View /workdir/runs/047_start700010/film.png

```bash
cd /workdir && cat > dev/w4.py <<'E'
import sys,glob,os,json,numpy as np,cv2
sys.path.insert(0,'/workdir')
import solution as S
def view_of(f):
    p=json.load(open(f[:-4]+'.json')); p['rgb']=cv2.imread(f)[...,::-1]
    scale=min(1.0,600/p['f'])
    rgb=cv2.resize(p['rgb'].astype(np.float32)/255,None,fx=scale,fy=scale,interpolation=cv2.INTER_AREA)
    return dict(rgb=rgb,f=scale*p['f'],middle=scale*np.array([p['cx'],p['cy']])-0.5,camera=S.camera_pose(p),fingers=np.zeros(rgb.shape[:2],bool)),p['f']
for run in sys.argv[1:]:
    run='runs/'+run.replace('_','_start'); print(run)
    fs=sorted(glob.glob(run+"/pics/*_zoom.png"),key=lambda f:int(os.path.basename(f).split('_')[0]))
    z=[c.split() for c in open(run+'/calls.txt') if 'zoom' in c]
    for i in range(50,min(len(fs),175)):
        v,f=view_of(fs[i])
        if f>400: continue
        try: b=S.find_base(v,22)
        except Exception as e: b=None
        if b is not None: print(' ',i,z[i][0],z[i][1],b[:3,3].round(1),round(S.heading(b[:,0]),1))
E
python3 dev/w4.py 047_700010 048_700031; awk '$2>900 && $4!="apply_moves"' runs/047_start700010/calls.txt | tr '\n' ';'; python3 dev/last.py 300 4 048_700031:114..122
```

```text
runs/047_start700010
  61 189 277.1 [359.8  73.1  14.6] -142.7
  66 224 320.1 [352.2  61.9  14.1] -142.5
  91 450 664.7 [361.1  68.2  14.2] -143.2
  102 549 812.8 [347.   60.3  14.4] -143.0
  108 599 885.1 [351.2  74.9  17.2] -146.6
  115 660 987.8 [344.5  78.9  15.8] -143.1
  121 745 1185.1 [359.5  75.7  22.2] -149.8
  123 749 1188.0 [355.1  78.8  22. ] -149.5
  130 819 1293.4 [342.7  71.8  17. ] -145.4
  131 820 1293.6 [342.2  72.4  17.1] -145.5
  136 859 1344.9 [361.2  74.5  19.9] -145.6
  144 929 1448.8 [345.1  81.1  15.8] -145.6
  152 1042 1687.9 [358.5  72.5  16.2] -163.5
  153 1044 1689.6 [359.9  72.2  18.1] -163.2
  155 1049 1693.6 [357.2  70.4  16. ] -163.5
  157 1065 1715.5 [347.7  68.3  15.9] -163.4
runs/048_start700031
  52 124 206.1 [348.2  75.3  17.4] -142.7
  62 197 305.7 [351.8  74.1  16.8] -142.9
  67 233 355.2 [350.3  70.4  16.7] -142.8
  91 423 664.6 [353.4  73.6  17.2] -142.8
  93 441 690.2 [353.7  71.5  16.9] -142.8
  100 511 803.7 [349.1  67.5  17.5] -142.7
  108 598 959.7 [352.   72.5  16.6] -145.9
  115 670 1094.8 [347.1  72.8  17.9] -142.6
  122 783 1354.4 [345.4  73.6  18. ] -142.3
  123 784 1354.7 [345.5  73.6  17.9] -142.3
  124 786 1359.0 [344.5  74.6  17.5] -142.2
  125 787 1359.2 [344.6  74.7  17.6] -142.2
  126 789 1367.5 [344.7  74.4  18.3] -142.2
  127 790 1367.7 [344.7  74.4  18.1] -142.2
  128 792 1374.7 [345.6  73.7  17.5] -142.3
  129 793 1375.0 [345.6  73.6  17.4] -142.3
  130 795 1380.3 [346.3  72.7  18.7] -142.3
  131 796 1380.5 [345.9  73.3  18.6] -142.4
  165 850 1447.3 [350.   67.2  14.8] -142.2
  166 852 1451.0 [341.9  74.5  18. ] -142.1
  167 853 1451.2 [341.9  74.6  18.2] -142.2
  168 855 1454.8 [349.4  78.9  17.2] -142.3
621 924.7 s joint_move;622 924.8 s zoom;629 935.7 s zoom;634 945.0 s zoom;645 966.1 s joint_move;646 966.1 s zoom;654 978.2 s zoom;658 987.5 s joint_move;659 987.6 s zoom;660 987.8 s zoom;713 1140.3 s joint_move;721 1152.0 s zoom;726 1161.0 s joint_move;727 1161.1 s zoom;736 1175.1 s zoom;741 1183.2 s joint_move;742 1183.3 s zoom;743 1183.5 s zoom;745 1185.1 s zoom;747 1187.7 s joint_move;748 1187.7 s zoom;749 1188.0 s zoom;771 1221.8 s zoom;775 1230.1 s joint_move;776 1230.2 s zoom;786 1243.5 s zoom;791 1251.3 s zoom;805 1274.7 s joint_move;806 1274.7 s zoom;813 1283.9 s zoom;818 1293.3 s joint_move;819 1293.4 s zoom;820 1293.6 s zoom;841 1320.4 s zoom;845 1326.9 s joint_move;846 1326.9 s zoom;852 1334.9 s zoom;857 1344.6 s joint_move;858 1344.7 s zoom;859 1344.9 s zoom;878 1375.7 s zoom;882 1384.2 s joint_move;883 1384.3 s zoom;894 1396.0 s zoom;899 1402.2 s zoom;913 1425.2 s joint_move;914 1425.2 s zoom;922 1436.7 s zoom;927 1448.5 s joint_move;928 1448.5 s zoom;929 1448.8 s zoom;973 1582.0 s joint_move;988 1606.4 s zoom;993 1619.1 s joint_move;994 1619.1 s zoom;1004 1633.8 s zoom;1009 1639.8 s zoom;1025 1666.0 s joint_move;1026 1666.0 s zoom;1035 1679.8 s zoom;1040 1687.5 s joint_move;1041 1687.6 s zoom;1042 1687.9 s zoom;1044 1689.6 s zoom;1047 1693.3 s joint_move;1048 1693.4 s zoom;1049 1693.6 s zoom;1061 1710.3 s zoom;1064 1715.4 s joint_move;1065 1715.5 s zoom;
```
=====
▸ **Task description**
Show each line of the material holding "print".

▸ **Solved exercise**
    run='runs/'+run.replace('_','_start'); print(run)
        if b is not None: print(' ',i,z[i][0],z[i][1],b[:3,3].round(1),round(S.heading(b[:,0]),1))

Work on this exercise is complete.